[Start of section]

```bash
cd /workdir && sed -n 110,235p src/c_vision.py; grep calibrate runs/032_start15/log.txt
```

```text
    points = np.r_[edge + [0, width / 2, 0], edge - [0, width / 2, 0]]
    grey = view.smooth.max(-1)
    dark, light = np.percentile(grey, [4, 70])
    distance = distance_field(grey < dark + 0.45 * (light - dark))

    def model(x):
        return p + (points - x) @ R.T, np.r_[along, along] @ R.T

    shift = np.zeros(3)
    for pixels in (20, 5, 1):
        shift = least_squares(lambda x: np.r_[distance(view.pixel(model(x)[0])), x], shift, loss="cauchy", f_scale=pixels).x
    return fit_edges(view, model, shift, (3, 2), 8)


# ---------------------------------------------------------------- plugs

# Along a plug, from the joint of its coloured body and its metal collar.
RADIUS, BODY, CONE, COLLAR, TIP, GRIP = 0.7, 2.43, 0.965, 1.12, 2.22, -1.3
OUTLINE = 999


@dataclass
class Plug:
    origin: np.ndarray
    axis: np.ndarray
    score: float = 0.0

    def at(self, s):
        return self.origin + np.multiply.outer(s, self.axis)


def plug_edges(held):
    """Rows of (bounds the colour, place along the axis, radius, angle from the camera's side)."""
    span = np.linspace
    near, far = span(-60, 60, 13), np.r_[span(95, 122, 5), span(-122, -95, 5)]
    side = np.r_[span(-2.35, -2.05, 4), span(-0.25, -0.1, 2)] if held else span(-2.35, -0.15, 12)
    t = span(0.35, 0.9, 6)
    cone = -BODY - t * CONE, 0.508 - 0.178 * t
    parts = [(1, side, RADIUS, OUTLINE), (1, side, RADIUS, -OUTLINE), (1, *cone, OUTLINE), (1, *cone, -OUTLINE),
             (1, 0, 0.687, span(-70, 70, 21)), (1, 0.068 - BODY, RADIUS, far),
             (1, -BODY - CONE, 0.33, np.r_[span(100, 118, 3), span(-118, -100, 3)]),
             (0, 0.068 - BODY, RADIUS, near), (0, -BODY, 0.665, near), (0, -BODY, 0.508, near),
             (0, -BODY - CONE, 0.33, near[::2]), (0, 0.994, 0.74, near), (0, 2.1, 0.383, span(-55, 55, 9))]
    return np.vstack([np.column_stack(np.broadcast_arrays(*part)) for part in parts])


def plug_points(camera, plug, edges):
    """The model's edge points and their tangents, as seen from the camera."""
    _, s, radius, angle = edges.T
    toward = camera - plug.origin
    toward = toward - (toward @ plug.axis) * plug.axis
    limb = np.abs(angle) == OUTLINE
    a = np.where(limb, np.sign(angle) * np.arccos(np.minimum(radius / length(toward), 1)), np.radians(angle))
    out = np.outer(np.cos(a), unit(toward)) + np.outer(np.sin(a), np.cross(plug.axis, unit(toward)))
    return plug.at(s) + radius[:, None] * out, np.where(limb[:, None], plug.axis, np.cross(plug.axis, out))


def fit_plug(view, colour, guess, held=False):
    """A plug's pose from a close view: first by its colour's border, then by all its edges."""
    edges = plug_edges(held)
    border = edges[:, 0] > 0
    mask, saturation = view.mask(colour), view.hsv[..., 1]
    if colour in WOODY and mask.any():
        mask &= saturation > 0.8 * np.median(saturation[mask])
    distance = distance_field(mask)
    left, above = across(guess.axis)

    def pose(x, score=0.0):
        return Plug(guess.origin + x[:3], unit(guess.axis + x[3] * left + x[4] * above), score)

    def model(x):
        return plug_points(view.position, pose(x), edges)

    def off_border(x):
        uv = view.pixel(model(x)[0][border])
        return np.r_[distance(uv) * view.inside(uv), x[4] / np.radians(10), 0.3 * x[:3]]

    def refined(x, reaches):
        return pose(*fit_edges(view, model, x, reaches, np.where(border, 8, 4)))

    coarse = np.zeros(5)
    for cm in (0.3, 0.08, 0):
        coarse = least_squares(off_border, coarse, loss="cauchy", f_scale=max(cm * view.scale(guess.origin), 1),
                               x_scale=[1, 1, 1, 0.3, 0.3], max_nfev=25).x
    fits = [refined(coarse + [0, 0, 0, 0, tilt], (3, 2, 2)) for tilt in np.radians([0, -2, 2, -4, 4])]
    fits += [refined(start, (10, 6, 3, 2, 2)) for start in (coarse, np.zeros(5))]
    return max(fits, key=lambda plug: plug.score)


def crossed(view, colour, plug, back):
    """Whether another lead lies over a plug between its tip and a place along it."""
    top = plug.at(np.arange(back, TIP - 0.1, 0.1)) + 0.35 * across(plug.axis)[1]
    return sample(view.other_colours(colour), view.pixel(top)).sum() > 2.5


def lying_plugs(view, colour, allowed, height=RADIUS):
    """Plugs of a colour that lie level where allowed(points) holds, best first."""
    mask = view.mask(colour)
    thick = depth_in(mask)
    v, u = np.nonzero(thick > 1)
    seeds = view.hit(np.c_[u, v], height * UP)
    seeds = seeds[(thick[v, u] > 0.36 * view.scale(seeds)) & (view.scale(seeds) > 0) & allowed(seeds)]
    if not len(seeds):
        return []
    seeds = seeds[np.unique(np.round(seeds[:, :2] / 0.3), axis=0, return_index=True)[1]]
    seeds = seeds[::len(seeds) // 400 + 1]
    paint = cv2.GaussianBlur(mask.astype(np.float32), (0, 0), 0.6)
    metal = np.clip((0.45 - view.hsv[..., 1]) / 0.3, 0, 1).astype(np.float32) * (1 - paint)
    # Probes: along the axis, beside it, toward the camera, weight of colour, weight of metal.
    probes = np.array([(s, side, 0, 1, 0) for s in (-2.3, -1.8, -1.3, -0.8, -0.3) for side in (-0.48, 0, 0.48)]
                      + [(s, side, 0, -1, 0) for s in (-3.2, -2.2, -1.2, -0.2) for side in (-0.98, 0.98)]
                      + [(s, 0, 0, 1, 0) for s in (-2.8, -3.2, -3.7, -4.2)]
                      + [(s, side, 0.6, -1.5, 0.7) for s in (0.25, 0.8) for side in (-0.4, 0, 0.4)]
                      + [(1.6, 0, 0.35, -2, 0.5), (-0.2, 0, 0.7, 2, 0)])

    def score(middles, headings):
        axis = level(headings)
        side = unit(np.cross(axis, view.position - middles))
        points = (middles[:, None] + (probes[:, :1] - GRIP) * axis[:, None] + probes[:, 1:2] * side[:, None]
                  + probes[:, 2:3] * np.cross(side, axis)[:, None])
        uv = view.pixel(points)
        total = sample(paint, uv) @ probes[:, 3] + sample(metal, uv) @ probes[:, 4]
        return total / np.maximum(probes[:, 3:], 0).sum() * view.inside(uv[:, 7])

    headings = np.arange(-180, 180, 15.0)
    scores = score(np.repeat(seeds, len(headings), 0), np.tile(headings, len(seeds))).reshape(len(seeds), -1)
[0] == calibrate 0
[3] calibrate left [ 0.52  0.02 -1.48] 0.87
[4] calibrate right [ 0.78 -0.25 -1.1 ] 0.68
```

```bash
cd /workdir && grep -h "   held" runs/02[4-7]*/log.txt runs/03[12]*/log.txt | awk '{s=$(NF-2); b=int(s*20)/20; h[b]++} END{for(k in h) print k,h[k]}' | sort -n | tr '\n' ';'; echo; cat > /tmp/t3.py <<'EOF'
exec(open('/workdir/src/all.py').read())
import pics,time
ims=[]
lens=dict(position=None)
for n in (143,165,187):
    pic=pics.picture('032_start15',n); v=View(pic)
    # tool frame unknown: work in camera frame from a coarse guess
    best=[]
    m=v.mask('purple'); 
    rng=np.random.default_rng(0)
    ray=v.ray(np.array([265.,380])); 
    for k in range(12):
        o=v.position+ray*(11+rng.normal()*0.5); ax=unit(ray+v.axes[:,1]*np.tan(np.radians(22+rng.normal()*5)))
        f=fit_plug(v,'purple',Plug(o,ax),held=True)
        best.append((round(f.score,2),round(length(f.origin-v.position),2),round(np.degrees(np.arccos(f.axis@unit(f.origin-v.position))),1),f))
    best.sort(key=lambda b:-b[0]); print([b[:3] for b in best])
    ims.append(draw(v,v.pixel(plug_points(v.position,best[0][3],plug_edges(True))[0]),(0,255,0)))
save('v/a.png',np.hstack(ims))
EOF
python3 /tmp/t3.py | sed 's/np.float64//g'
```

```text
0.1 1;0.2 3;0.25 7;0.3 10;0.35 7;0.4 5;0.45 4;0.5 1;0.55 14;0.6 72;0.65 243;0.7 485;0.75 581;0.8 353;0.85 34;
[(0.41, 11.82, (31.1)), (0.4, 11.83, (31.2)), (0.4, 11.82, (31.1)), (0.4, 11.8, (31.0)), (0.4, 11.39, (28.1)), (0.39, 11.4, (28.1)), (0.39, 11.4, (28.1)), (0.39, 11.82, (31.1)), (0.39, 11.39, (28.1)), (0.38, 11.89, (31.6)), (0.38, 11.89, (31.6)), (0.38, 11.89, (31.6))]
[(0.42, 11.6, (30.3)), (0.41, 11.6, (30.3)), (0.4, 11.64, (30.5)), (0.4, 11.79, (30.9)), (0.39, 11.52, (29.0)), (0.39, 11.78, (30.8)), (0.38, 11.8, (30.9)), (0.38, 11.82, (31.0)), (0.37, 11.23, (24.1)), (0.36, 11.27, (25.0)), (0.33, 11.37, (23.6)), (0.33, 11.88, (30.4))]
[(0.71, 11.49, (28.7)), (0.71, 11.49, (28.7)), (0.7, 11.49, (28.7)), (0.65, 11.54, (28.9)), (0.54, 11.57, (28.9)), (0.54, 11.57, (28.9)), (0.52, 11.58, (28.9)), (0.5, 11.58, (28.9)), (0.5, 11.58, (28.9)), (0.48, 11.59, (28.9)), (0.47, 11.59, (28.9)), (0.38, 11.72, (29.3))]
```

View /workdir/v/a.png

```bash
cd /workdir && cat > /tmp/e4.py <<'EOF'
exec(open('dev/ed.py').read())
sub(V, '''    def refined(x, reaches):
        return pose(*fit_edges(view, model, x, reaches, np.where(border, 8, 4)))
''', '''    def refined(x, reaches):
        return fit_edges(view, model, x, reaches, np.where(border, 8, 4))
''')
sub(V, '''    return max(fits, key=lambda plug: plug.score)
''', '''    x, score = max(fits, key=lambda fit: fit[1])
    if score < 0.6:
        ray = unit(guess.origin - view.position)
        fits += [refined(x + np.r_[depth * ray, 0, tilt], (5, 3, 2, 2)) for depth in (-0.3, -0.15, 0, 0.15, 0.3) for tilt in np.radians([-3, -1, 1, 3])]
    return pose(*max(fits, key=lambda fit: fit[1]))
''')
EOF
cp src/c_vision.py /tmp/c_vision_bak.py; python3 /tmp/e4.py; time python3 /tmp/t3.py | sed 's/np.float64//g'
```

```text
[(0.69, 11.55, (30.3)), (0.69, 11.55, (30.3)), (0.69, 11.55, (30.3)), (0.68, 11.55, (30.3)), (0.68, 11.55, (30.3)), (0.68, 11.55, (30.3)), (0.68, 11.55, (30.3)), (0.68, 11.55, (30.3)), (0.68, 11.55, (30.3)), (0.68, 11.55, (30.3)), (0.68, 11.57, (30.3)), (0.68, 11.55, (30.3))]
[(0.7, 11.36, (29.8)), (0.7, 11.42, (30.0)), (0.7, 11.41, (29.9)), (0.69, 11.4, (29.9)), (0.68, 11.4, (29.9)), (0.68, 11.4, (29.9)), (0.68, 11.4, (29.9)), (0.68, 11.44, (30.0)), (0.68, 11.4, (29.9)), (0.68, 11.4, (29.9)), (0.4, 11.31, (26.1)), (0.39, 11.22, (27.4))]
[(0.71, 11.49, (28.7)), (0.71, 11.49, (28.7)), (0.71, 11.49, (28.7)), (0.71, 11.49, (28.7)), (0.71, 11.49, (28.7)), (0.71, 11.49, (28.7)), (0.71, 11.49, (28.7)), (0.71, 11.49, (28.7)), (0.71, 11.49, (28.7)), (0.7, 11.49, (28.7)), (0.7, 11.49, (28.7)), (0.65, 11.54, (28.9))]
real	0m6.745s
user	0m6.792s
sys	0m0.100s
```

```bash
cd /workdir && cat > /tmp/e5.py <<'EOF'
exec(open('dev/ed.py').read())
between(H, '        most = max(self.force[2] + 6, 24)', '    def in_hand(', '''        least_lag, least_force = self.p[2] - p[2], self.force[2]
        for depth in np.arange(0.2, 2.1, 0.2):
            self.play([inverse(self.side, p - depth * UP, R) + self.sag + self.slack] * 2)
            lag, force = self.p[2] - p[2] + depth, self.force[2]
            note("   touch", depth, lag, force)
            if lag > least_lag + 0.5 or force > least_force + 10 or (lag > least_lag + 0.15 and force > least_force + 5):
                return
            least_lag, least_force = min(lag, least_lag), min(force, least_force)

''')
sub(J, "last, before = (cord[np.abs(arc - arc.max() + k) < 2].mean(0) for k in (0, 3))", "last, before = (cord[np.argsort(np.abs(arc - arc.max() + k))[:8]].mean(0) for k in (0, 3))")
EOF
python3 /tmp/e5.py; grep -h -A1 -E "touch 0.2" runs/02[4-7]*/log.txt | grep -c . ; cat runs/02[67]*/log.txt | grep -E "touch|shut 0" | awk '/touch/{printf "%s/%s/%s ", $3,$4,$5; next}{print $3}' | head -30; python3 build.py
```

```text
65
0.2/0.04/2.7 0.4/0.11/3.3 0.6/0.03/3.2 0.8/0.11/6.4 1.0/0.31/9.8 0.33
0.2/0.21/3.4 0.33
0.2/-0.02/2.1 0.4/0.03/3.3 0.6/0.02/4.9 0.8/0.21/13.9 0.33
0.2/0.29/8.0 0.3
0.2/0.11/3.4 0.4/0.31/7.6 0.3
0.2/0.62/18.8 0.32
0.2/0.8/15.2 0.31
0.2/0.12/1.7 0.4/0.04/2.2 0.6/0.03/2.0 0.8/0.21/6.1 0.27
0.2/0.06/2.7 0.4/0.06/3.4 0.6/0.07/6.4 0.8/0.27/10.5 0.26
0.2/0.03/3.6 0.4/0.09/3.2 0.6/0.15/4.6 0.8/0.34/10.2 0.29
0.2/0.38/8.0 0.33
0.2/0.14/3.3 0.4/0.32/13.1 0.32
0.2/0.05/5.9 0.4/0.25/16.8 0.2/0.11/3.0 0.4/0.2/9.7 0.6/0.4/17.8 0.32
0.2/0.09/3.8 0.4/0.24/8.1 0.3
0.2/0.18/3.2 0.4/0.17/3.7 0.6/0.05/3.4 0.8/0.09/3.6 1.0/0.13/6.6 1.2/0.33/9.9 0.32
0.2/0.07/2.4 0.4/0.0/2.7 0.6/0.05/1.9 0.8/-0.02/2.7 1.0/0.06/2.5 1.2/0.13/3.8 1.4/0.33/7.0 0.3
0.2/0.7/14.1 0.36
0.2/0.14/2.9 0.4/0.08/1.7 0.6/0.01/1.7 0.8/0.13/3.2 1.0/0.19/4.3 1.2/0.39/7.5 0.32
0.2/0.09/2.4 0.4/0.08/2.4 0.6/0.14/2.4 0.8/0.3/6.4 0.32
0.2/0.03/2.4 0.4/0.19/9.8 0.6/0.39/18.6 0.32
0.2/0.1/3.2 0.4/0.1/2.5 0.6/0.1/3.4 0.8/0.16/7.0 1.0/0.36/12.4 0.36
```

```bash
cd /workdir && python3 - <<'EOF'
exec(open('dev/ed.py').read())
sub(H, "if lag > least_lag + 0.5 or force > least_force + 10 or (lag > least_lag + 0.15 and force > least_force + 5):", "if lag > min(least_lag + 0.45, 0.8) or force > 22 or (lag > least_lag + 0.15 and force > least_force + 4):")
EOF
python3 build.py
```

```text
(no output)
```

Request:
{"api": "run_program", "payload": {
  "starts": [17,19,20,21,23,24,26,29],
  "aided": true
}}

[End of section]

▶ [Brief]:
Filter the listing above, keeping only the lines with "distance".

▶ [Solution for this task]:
    distance = distance_field(grey < dark + 0.45 * (light - dark))
        shift = least_squares(lambda x: np.r_[distance(view.pixel(model(x)[0])), x], shift, loss="cauchy", f_scale=pixels).x
    distance = distance_field(mask)
        return np.r_[distance(uv) * view.inside(uv), x[4] / np.radians(10), 0.3 * x[:3]]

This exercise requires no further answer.